Die wichtigere, weil im Alltag häufigere Anwendung der ultraschallgesteuerten Therapie liegt jedoch in der Behandlung des hepatozellulären Karzinoms (HCC). Dieser Tumor, meist auf der Basis einer Zirrhose entstanden, stellt auch in der westlichen Welt ein zunehmendes Gesundheitsproblem dar. Durch regelmässige Untersuchungen mit Sonographie und Alpha-Fetoprotein (AFP) hat die Zahl der früh diagnostizierten, kleinen Tumore in den letzten Jahren zugenommen. Damit kann eine zunehmende Zahl von Patienten einer kurativen Therapie zugeführt werden die in der chirurgischen Resektion oder wenn immer möglich Lebertransplantation besteht. Allerdings verbieten leider in 70-80% der Fälle Kontraindikationen (wie fortgeschrittenes Tumorstadium, Leberinsuffizienz, Alter, Begleiterkrankungen) oder der Organmangel einen solchen radikalen kurativen Ansatz. In dieser Situation, und da das HCC kaum auf Zytostatika anspricht, kommen lokal ablative nicht-chirurgische Verfahren zum Einsatz.

 

Perkutane Alkoholinjektion

Während der letzten Dekade wurde mit der perkutanen Alkoholinjektionstherapie (PEI) eine grosse klinische Erfahrung gesammelt, die diese einfache, kostengünstige und effiziente Methode sehr populär gemacht hat [3]. Die rationale Grundlage liegt in der gewebetoxischen Wirkung von 96%-igem Alkohol, der, direkt in einen Befund gespritzt zu einer Koagulationsnekrose und zusätzlichen Thrombosierung der Mikrozirkulation des Tumorknotens führt. Dabei fördert die pathologische Vaskularisation des Tumors und die im Vergleich zum umgebenden zirrhotischen Gewebe weichere Beschaffenheit eine gleichmässige und auf den Tumorknoten begrenzte Ausdehnung der instillierten Flüssigkeit. Die ultraschallgesteurte Injektion erfolgt unter Sicht, wobei sich der verteilte Alkohol als echogene Wolke darstellt. So können in einer Sitzung bis zu 10 ml Alkohol gespritzt werden, bis entweder Schmerzen auftreten oder die Begrenzung des Befundes überschritten wird [4]. PEI erwies sich in solitären Tumorknoten bis zu einer Grösse von 3 cm als hoch effektiv mit einer kompletten Remission in bis zu 80% der Fälle [5]. In grösseren und/oder multinodulären HCC ist das Ansprechen auf 50% komplette Remission in Knoten von 3 bis 5 cm Grösse reduziert.
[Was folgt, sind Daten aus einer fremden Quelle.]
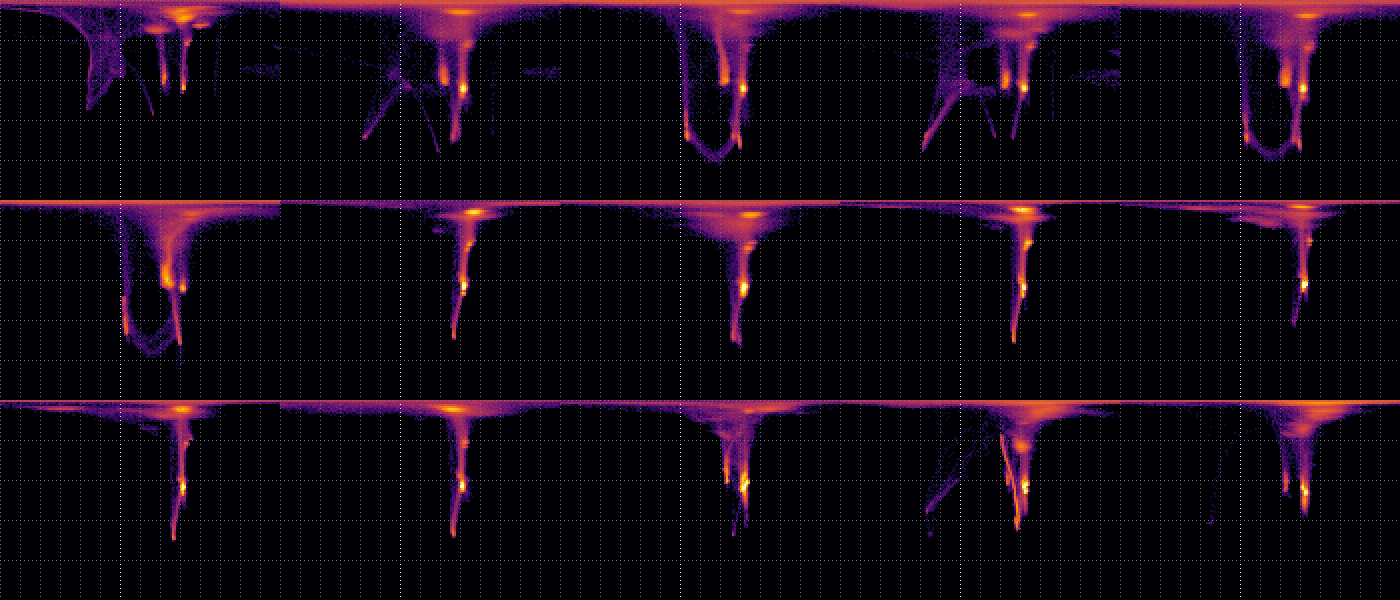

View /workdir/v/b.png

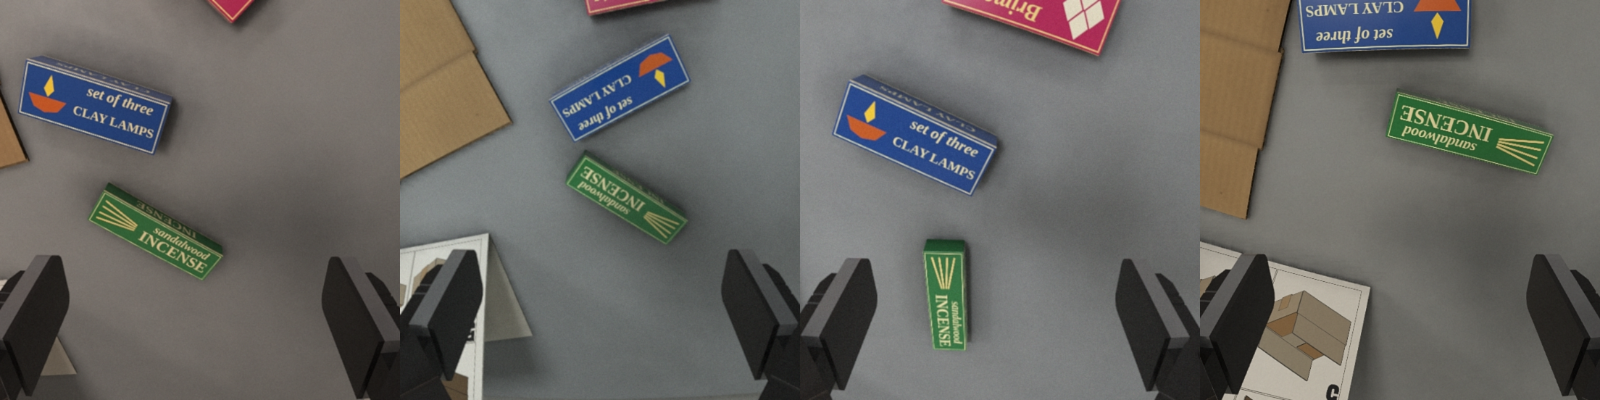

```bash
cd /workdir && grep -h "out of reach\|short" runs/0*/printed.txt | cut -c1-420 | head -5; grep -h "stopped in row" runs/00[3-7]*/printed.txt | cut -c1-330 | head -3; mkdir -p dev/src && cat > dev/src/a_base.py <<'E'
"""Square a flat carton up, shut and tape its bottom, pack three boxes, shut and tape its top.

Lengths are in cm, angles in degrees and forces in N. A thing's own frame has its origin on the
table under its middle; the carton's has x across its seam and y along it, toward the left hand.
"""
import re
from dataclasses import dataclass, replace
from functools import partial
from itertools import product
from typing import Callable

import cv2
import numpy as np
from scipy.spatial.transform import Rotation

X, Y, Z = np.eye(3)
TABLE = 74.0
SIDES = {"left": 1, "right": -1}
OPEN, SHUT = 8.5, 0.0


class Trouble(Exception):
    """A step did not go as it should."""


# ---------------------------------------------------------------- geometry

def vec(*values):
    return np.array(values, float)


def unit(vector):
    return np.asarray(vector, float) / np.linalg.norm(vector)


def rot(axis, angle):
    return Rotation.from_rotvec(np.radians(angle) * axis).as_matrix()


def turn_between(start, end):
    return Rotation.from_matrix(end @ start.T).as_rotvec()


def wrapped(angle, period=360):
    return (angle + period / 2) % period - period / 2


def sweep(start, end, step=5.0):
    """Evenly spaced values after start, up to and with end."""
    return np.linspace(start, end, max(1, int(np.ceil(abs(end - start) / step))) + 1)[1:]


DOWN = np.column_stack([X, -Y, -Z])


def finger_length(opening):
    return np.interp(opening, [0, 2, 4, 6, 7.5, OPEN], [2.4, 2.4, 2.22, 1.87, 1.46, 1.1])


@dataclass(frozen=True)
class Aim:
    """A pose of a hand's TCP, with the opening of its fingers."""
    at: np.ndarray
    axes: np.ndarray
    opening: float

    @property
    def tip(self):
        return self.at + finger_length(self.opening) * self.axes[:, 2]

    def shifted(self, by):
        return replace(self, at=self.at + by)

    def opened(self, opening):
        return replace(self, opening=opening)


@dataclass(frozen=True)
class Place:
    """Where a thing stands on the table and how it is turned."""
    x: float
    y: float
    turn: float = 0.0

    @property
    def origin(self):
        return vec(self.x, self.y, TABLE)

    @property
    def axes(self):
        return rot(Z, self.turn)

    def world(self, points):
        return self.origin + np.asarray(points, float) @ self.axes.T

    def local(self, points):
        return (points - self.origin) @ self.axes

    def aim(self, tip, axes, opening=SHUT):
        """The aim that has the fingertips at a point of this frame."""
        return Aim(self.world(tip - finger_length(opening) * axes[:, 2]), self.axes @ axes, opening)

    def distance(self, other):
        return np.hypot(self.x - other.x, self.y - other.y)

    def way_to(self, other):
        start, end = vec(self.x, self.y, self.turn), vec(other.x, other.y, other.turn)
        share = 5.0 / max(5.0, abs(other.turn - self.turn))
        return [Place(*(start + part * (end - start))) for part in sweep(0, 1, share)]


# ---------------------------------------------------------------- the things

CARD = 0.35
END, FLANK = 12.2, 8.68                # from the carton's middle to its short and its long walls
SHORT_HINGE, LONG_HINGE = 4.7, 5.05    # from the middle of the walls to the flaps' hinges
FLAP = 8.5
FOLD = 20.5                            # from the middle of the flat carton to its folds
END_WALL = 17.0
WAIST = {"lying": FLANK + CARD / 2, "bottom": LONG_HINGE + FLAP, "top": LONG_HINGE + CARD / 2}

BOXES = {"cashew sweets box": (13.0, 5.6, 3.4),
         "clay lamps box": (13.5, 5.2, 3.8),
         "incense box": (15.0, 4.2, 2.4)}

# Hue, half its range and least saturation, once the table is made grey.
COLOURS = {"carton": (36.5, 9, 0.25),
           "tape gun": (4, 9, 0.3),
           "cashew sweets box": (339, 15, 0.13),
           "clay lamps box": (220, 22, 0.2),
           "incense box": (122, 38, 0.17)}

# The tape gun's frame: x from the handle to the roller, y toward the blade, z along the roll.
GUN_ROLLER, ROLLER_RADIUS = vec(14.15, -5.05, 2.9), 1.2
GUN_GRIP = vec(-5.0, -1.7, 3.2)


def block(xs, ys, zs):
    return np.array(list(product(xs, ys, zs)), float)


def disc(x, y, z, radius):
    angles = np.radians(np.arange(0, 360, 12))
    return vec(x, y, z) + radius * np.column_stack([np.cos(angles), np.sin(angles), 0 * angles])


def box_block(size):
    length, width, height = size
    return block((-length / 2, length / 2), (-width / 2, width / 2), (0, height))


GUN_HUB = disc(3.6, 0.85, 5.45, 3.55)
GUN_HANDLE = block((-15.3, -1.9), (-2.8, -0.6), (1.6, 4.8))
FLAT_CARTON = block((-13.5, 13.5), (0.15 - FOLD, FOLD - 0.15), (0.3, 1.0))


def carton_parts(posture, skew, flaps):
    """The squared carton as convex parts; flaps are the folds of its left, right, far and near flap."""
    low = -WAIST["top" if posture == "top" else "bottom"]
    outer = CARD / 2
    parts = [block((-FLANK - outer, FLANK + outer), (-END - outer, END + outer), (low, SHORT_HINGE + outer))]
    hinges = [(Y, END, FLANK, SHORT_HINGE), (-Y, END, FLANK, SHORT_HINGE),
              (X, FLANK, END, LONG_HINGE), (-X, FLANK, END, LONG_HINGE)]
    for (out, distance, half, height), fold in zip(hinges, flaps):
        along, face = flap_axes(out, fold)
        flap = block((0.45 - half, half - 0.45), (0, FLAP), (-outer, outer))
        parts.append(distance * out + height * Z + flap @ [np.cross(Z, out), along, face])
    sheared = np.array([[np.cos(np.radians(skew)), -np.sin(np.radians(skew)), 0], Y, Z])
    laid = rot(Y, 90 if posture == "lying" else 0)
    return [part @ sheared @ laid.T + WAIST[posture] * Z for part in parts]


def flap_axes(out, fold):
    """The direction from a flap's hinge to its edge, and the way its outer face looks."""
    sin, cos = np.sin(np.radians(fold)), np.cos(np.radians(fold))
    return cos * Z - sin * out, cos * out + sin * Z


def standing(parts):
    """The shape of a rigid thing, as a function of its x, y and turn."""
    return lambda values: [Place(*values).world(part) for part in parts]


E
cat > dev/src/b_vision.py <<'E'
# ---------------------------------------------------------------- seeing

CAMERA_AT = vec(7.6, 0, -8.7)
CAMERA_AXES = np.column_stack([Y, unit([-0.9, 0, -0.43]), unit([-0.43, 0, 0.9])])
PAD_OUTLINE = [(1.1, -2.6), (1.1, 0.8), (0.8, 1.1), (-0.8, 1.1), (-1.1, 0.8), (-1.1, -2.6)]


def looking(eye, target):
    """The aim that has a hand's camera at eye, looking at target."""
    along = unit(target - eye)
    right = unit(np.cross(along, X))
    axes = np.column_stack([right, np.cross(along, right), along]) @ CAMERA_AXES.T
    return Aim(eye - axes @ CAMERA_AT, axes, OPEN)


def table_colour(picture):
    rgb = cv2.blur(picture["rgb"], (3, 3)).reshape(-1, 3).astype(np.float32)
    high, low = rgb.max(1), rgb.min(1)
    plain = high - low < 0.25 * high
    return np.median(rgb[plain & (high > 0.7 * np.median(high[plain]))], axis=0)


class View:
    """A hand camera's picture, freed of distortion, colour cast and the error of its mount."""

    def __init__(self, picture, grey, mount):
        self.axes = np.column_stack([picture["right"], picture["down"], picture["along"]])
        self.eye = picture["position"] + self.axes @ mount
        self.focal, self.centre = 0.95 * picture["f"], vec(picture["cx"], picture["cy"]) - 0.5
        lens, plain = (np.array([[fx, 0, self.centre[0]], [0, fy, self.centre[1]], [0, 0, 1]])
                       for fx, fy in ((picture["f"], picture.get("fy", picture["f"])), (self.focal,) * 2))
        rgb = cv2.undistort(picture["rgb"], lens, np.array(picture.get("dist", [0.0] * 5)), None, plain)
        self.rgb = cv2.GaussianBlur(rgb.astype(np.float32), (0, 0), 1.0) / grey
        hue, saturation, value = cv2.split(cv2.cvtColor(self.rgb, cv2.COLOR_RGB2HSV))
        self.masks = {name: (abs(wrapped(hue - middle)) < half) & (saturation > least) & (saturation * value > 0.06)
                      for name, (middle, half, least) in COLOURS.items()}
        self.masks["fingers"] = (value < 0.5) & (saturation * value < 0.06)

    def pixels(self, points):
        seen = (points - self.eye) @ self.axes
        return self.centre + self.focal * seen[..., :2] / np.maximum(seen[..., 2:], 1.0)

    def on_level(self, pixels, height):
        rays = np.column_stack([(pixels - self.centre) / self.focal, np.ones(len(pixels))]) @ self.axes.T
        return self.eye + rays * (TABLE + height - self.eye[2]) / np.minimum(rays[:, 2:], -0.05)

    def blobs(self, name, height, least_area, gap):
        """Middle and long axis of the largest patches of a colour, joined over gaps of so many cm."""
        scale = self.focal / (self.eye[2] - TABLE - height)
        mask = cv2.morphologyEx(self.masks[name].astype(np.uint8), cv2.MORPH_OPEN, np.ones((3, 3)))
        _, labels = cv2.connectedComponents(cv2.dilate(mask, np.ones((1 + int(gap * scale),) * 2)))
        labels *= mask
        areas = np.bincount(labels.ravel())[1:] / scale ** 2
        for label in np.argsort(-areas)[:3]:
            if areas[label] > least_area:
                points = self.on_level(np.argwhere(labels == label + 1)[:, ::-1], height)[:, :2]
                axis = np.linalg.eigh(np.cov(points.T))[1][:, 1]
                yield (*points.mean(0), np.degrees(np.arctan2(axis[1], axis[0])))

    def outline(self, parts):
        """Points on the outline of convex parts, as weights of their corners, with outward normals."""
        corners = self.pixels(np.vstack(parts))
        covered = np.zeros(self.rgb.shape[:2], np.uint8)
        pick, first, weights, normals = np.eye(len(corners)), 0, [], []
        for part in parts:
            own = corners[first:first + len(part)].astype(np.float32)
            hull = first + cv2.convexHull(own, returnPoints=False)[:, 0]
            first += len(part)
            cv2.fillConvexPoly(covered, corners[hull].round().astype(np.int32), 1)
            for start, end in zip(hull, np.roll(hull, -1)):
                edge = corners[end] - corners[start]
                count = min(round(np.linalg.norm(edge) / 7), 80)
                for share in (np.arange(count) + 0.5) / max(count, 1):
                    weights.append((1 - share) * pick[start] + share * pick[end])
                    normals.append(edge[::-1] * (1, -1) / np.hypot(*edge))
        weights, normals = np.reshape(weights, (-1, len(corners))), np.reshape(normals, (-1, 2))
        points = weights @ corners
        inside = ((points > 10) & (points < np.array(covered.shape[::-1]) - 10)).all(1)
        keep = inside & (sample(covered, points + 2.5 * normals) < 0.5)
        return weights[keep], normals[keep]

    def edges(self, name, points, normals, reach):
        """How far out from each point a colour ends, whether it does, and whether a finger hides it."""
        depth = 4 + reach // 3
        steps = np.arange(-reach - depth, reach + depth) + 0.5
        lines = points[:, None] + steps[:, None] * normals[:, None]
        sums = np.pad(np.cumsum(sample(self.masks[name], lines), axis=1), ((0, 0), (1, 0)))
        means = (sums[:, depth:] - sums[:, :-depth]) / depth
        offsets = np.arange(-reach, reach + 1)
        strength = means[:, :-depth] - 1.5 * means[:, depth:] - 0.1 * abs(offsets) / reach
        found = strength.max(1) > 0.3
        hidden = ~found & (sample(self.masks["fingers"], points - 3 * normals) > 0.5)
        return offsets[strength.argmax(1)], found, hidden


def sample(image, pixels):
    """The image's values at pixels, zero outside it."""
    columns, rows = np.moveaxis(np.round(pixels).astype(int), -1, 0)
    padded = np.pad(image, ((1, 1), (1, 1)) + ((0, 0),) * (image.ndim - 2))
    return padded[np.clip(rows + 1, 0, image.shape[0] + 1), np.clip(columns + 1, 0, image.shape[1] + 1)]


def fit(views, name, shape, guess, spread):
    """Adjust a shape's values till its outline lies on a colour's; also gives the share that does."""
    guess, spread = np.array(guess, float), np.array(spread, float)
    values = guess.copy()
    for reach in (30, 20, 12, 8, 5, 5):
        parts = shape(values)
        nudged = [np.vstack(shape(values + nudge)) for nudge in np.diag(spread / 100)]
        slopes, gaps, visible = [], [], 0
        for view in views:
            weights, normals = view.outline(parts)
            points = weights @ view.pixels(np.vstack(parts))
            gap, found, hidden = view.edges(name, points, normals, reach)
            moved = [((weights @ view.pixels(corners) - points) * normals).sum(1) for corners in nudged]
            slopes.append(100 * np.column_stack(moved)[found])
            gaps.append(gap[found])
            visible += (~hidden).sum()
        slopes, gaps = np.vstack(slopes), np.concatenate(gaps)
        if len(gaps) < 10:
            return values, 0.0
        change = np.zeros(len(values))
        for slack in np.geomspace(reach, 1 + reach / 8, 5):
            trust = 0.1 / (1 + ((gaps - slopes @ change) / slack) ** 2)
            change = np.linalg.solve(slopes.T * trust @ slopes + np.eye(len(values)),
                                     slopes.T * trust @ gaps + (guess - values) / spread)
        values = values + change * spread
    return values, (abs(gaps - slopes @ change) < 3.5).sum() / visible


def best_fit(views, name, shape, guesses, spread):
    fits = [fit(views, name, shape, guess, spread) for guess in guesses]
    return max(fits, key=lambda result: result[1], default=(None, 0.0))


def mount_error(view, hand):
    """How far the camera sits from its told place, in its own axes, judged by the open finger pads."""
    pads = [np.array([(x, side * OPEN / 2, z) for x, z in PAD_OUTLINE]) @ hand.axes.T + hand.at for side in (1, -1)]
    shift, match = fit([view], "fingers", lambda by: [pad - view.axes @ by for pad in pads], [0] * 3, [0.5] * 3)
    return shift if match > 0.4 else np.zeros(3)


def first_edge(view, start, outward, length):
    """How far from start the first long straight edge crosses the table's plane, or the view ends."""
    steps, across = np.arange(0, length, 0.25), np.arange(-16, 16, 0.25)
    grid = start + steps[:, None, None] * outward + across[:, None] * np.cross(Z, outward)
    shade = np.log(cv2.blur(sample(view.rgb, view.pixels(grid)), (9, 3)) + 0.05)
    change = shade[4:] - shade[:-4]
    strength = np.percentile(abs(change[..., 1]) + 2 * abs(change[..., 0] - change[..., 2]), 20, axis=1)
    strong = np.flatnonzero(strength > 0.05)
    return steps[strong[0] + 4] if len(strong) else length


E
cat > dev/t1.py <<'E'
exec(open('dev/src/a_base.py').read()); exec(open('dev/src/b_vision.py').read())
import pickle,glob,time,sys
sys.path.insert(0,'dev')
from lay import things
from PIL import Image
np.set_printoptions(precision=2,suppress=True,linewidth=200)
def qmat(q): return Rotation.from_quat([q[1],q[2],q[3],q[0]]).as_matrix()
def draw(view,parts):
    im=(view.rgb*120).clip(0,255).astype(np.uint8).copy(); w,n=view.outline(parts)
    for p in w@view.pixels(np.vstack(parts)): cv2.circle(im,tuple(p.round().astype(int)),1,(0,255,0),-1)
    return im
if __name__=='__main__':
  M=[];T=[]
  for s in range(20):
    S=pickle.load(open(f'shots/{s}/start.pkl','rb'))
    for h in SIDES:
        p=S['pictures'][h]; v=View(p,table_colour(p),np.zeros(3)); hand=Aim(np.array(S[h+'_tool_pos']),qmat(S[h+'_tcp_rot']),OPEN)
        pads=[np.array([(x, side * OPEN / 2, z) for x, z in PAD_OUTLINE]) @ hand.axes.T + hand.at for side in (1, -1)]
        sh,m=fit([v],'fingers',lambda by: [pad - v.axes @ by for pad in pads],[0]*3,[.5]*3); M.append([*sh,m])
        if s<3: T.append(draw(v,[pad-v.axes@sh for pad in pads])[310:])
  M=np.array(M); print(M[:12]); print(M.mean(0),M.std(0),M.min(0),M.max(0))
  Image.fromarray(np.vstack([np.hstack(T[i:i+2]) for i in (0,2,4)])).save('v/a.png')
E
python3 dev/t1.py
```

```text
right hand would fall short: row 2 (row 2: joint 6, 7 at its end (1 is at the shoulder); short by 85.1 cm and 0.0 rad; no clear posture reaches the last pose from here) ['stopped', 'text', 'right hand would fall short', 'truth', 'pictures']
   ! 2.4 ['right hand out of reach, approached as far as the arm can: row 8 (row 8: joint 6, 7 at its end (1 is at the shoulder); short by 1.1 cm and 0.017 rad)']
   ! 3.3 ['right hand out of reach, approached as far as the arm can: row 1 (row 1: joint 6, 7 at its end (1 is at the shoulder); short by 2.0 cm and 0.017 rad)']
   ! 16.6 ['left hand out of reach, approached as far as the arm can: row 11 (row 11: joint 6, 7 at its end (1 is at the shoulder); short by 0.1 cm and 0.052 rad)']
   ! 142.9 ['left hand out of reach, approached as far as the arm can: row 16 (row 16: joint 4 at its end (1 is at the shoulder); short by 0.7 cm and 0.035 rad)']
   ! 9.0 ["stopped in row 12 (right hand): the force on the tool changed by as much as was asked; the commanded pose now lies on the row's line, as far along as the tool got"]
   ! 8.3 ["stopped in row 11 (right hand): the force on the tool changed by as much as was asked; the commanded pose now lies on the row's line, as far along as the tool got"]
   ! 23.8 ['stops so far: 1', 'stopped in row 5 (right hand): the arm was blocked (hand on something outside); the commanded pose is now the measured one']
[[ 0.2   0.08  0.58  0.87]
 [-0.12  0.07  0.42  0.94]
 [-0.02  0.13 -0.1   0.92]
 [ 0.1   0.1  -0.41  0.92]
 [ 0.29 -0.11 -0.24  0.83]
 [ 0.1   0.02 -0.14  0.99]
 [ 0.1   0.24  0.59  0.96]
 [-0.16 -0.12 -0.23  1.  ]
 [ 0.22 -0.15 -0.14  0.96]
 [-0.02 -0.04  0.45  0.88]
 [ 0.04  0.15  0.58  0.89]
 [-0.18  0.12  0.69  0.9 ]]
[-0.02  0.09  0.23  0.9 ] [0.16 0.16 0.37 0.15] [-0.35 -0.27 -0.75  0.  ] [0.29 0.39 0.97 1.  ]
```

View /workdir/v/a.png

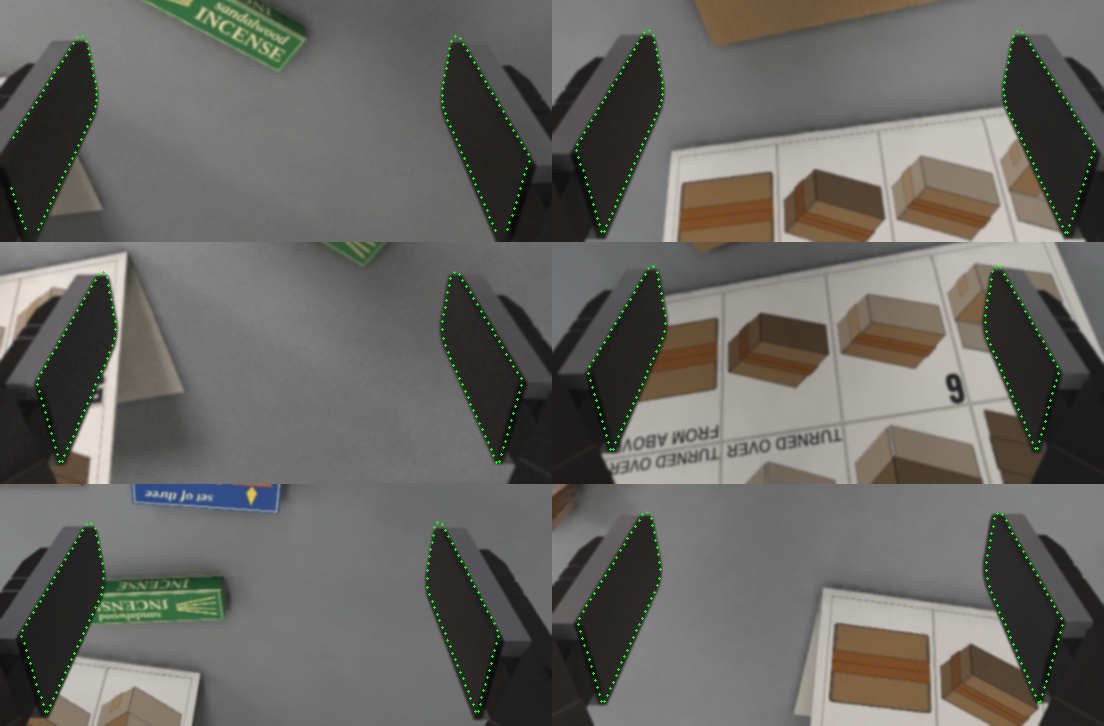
Bei grösseren Herden wird die Therapie gelegentlich durch Septen oder Kompartimentierungen der Neoplasie behindert. In 15 bis 20 % der Fälle treten innerhalb eines Jahres nach PEI Rezidive auf, die gegebenenfalls wiederum einer Lokaltherapie unterzogen werden können. Die Langzeitresultate, dies wurde in mehreren grossen Studien gezeigt, hängen von der initialen Tumorgrösse und dem CHILD-Stadium der Leberzirrhose ab. Für CHILD-A-Patienten liegt das 3 Jahresüberleben bei rund 70% und das 5 Jahresüberleben bei rund 50%. Für CHILD-C-Patienten bietet das Verfahren jedoch keinen Überlebensvorteil und ist nicht indiziert (s. Tabelle 1).

 

Tabelle 1: PEI-Indikationen und Kontraindikationen (nach Lotterer E. et al.)

 

 

Trotz des mechanistisch invasiven Vorgehens ist die PEI ein sicheres Verfahren mit geringen Komplikationen. Am häufigsten treten Schmerzen durch das Abtropfen einer kleinen Menge Alkohol aus dem Stichkanal in die Peritonealhöhle auf. Fieber ist meist Ausdruck der lokalen Tumornekrose. Die Mortalität liegt bei 0-0.09% und auch die Absiedelung von Stichkanalmetastasen liegt mit 0.7% tiefer als häufig vermutet [4].

 

Radiofrequenz-Thermoablation

Die Methode der Radiofrequenz-Thermoablation (RFTA) wurde zu Beginn der Neunziger Jahre in die therapeutische Praxis eingeführt. Bei diesem Verfahren wird unter sonographischer Steuerung eine Nadelelektrode in den Tumorherd vorgeschoben. Anschliessend werden von der nicht-isolierten Elektrodenspitze Radiofrequenzwellen (Frequenz 480-500 kHz) ausgestrahlt. Die Energie wird durch einen externen Generator geliefert. Der Patient ist Bestandteil des Radiofrequenzkreislaufs der durch grossflächige Hautelektroden geschlossen wird. Durch schrittweise Steigerung der Energie wird während 8 bis 15 Minuten eine lokale Hyperthermie erreicht, die eine Koagulationsnekrose auslöst, eine Reaktion, die ebenfalls sonographisch durch das Erscheinen einer „hyperechogenen Wolke“ beobachtet werden kann. Zentral ist dabei das Einhalten einer Zieltemperatur bei der weder durch das Entstehen von Blasen ein Energieverlust auftritt, noch durch die Kühlung der Blutzirkulation das gewünschte Resultat kompromittiert wird. Elektroden mit ausfahrbaren Widerhaken vergrössern das behandelte Volumen und verringern damit die Anzahl der benötigten Sitzungen. Grundsätzlich sind die Indikationen und Nachkontrollen bei der RFTA die gleichen, wie bei der PEI. In einer prospektiven randomisierten Studie fand sich bei Patienten mit einem HCC ≤ 3 cm eine komplette Nekrose bei 90% nach RFTA und 80% nach PEI. RFTA benötigte weniger Sitzungen, zeigte jedoch eine leicht erhöhte Komplikationsrate. Hinsichtlich Rezidivrate und Langzeitüberleben besteht kein signifikanter Unterschied. Zusammenfassend kann die RFTA damit als ein komplikationsarmes und sicheres Alternativverfahren zur PEI beurteilt werden [6].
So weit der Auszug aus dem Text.